このうち、(A)〜(F)は正戦論におけるjus ad bellumに、(G)はjus in belloに相当する。

 しかしながら、正戦論との類比で諜報の倫理を考えることは適切なのか、様々な点から疑問がある。まず、諜報に関しては平時と戦時のような区別は存在しておらず、jus ad intelligentiamとjus in intelligentiaを区別することはできない。

 つぎに、各理論が適用される対象には大きな違いがある。正戦論の対象となるのは、戦争行為、すなわち殺傷や破壊といった動的〔kinetic〕活動だが、正諜報論の対象は認識活動である。このことは、(D)[最終手段条件] に重要な含意をもつ。たしかに戦争は最終手段であるべきで、この条件は正戦論においてはもっともらしい。しかし諜報はむしろ最初の手段ではないだろうか。諜報活動がなければ戦争を遂行するべきか否かを判断することができない。

 両理論には確かに類似点もある。しかしそれはより一般的な原則が両方の事例に適用されているというだけで、戦争と諜報の重要な類似性を示すものではない。たとえば(C)活動に正統な政治的権威が必要というのは〔組織的活動の全てに当てはまるし〕、(E)目標達成の合理的な見込みが必要というのは一般的な合理性の制約である。

 (F)・(G)およびその正戦論上の対応物は、諜報や戦争は有害で権利侵害的でありうるという事実に関連している。一般論として、善なる目的のために遂行される有害な行為には一定の制約があるべきで、この点で正戦論と正諜報論に類似の制約があらわれるのは当然である。しかし、諜報活動はそれ自体としては戦争行為よりも明らかに害が小さい。このことは関連原則がどう運用されるべきかに大きな違いをもたらす。たとえば(G-i)[区別原則] について、テロリストの親族だが無辜な人物を意図的に殺害することは決して正当化できないが、その人物に対して欺瞞的な手段を用いてテロリスト当人の情報を入手することは、道徳的にも法的にも正当化されうるだろう。同様の論点は(ii)[必要原則] と(iii)[比例原則] にも当てはまる。

 ここで、諜報を純粋な認識活動として理解するのは狭すぎる見方であり、ある種の認識活動の有害性を覆い隠すという反論がありうる。たしかに、諜報機関はいわゆる情報戦、認知戦にも関与しており、そこには有害な点がありうる。しかしそれでも、その有害さは戦争行為とは比較にならない。また、認知戦の本質は戦闘員と非戦闘員の区別を曖昧化することであるが、これにより諜報に関して(G-i)[区別原則] を適用することはますます難しくなる。すなわち情報戦、認知戦を考慮すると、正戦論との類比で正諜報論を構想することの適切性はますます疑問に晒されるのである。

 また上で述べたように、「区別」「必要」「比例」といった諸原則は、善なる目的のために遂行される有害な行為一般に当てはまることにも注意したい。例えば、これらの原則は刑罰にも当てはまる。しかしだからといって、そこから〔刑罰と戦争の違いを十分考慮せず〕に「正刑罰論」を構築するというのは不自然なやりかただろう。〔同じことが正諜報論にも言えるのである〕。

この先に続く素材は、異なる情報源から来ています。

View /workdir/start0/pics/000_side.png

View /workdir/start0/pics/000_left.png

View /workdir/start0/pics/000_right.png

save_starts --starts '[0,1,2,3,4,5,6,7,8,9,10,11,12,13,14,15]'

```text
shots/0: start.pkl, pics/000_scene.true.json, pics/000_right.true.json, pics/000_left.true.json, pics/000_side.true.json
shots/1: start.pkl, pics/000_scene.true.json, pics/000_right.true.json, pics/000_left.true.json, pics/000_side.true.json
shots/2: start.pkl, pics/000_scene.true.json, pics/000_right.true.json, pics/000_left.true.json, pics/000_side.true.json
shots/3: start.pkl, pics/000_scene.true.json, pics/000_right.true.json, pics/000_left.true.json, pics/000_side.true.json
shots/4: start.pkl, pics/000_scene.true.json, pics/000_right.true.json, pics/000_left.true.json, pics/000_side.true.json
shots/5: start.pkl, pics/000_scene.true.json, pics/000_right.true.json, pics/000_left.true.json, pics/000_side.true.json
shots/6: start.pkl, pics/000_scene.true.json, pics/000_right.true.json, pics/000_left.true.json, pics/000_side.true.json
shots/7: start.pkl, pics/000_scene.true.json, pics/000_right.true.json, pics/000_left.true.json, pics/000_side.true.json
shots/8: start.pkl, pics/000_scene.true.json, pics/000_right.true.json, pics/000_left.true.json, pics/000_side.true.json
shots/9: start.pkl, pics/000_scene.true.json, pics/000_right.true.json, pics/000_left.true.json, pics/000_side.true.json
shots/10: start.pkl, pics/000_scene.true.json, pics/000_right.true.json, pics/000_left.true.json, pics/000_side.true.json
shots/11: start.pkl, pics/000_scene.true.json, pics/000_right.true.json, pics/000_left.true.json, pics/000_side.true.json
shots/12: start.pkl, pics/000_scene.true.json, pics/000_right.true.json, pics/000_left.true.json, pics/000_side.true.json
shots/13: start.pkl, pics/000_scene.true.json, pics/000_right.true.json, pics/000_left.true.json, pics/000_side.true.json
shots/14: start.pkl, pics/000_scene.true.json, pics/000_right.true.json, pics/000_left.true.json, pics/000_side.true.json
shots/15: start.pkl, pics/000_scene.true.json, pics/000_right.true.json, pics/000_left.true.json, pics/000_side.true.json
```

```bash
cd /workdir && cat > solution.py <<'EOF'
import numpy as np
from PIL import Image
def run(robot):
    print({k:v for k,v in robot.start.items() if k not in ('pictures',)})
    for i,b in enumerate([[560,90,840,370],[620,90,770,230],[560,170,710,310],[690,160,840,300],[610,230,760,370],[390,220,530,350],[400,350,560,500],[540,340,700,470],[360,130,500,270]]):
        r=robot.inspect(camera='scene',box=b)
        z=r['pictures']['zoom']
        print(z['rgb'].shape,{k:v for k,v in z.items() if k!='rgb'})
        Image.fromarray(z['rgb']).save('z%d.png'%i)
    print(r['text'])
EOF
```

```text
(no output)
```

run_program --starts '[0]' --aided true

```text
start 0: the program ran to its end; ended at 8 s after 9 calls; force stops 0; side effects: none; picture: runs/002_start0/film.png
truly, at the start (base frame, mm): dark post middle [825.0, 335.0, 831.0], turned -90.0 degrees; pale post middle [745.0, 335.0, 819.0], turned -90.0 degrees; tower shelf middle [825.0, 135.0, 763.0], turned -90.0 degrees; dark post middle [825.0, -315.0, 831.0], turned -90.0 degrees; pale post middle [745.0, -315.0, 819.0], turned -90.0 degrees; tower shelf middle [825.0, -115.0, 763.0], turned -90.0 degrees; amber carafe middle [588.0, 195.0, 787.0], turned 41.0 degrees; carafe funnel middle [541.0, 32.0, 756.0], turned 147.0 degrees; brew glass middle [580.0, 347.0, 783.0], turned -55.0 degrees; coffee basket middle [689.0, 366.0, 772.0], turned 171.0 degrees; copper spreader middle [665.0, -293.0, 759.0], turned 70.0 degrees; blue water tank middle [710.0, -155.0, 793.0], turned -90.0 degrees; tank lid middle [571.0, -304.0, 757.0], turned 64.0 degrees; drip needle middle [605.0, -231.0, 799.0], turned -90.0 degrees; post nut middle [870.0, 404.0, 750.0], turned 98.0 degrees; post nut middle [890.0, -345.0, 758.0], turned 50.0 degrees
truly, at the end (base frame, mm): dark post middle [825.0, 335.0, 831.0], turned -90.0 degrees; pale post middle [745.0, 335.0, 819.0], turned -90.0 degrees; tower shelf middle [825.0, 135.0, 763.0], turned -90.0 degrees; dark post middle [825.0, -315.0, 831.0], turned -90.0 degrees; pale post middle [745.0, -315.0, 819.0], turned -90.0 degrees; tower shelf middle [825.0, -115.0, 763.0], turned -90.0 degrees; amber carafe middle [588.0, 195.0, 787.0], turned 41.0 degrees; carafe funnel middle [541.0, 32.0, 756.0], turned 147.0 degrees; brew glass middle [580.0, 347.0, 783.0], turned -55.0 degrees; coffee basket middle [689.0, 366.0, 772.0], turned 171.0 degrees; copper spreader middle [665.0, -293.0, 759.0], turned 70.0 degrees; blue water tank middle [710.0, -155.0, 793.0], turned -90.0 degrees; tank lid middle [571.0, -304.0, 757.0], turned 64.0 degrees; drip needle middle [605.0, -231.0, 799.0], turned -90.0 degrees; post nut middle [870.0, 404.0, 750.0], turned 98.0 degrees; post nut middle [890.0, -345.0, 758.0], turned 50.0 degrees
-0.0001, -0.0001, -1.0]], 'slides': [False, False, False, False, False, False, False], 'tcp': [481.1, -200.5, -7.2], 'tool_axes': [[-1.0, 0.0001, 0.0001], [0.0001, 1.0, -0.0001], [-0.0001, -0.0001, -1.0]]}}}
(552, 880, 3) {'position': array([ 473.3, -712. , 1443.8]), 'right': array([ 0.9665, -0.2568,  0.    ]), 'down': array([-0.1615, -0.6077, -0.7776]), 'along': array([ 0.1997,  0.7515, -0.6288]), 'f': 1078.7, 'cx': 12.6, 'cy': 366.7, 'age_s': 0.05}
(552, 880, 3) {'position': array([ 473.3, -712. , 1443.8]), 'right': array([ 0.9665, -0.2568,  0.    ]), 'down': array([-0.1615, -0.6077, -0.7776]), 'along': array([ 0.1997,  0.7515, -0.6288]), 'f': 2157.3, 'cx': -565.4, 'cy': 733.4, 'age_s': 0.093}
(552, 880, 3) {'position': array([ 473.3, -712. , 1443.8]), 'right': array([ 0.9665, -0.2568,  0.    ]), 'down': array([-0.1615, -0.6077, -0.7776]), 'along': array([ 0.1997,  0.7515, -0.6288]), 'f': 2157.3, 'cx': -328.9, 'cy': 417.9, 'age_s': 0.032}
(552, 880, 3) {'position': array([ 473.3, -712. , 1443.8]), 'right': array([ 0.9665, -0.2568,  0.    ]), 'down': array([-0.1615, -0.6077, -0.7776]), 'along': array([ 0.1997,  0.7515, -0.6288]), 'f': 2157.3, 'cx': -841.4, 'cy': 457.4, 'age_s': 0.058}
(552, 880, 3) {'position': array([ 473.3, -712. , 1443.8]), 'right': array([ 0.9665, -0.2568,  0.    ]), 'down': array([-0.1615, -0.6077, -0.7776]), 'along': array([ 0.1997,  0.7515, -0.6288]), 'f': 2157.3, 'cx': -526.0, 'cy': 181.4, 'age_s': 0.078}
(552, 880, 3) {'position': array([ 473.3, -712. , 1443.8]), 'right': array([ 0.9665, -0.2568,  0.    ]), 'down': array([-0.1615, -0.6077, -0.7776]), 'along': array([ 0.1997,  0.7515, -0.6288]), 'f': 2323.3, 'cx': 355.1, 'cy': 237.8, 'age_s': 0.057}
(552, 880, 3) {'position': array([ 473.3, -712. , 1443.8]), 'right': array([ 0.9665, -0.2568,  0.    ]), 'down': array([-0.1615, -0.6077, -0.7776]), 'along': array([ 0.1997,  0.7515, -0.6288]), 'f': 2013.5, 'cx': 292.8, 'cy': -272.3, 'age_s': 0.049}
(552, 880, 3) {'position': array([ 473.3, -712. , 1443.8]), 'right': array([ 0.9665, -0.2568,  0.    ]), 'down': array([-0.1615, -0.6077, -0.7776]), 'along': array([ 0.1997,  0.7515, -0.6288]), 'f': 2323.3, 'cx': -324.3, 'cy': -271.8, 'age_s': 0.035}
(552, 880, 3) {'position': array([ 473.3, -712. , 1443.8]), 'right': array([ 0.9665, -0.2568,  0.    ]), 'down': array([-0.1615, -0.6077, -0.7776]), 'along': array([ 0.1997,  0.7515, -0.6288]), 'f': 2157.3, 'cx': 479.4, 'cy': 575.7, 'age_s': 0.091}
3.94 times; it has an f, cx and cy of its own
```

 戦争行為と諜報活動には重要な違いが様々にある。このため、諜報の規範理論は、正戦論といくつかの一般原則を共有していることはたしかではあるものの、正戦論から切り離すべきであり、正諜報論は放棄すべきである。諜報の規範の理論化にとって、正戦論との類比が有用な出発点となったのは確かだが、その役割は終わったのだ。